Ausgabe 05 - 2007 berliner stadtzeitung
scheinschlag
 

 

Die hohe Schule der Dressur

Thomas Friedrich erzählt, wie sich Berlin
vom Nationalsozialismus instrumentalisieren ließ

Niemand hat Berlin radikaler verändert als er, hat Berlin als Bühne benutzt, Hunderttausende seiner Einwohner verfolgt, deportiert, ermordet, die Stadt einer flächendeckenden Zerstörung zugeführt. Und dennoch lag bislang keine Monographie zum speziellen Verhältnis von Hitler zu Berlin vor. Es ist eine geradezu bizarre Lücke in der umfangreichen Forschung zum Nationalsozialismus und zur Person Hitlers. Auch eine Gesamtdarstellung der NSDAP in Berlin sucht man vergeblich ­ lediglich eine Selbstdarstellung aus dem Jahr 1937 liegt in den Archiven: ein kitschiges Propagandamärchen, von der Partei selbst herausgegeben.

Diese Leerstelle ist umso unerklärlicher, als die NSDAP, wie Friedrich schreibt, Berlin erst „erobern" mußte. Berlin war Experimentierfeld für neue Propagandastrategien, Probebühne nationalsozialistischer Rituale und Verfolgungsaktionen. In den 20er Jahren erprobte und verfeinerte Gauleiter Joseph Goebbels hier Inszenierungen, um diese schließlich auf das ganze Deutsche Reich anzuwenden. Aus einer sektiererischen Splitterpartei machte er eine machtvolle und hierarchisch organisierte Massenorganisation. Und so widmet sich auch der Hauptteil des Buches dieser „Experimentierphase". Die Zeit nach 1933 wird lediglich im letzten Kapitel verhandelt; Friedrich beanpsrucht auf den vorliegenden 400 Seiten nicht, diese Lücke umfassend und abschließend zu füllen.
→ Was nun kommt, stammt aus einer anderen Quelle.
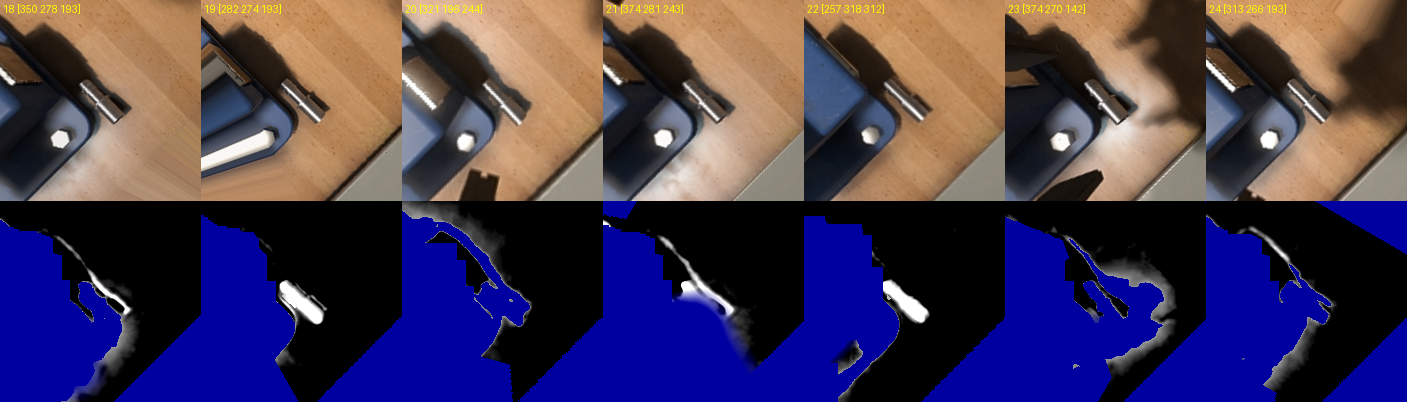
Friedrich legt wert darauf festzustellen, daß er mit seinem Buch Berlin nicht etwa späte Gerechtigkeit widerfahren lassen möchte ­ auch wenn der Titel mißverstanden werden könnte: im Sinne früherer Deutungen, die die Stadt lediglich als Opfer einer braunen Verführungsmaschinerie verstanden, dessen eigentliches Wesen sich in der kosmopolitischen und avangardistischen Metropole der 20er Jahre verkörperte. Diese Interpretation ­ ebenso wie die des „Großstadtfeindes" Hitler ­ rechnet Friedrich den populären Geschichtsirrtümer zu.

In seinem Buch unternimmt er den quellensatten Versuch, das komplexe und widersprüchliche Verhältnis Hitlers zur Hauptstadt differenziert zu beschreiben und in insgesamt elf Phasen, von 1916 bis 1933 und danach, zu unterteilen. Jede dieser Phasen ergibt sich aus der Analyse der jeweiligen politischen Situation, in der Hitler „in und gegenüber Berlin agiert". Im Gegensatz zu zahlreichen Darstellungen, die psychologische Motive in den Mittelpunkt rücken, wird für Friedrich das politische Kalkül, eine rationale Strategie zum Machterwerb, das entscheidende Erklärungsmuster. Er nennt die Beziehung von Hitler zu Berlin zusammenfassend ein „instrumentelles Verhältnis".

Der Autor ist nicht mit dem Publizisten Jörg Friedrich zu verwechseln, der mit seinem Buch Der Brand über die Bombenangriffe auf deutsche Städte im Zweiten Weltkrieg die Opferdebatte in Deutschland maßgeblich anstieß. Thomas Friedrich ist Stadthistoriker, arbeitete viele Jahre als Projektleiter für die Berliner Topographie des Terrors und ist demnach gründlich mit der jüngeren Stadtgeschichte, insbesondere dem Nationalsozialismus, vertraut. Er schöpft aus einem breiten Wissen über diese Zeit und konnte viele Quellen erstmals für die Forschung erschließen. Daß dies mitunter auf Kosten der Lesbarkeit geschieht, ist schade. Streckenweise ist die historische Recherche so gründlich geraten, daß auch Details Exkurscharakter bekommen und man sich Ausführungen häufiger in den Anmerkungsapparat verbannt wünscht. Doch vielleicht macht auch genau dies den Reiz für stadthistorisch Interessierte aus. In jedem Fall wird das akribische Vorgehen dem Buch den Rücken stärken gegenüber einer engagierten und streitlustigen Fachwelt, die immer wieder neue Perspektiven auf unterbelichtete Aspekte entwickelt. Dieses Buch steht beispielhaft für diese fruchtbare Tradition. 

Henrik Flor

Thomas Friedrich: Die mißbrauchte Hauptstadt. Propyläen Verlag, Berlin 2007. 26 Euro.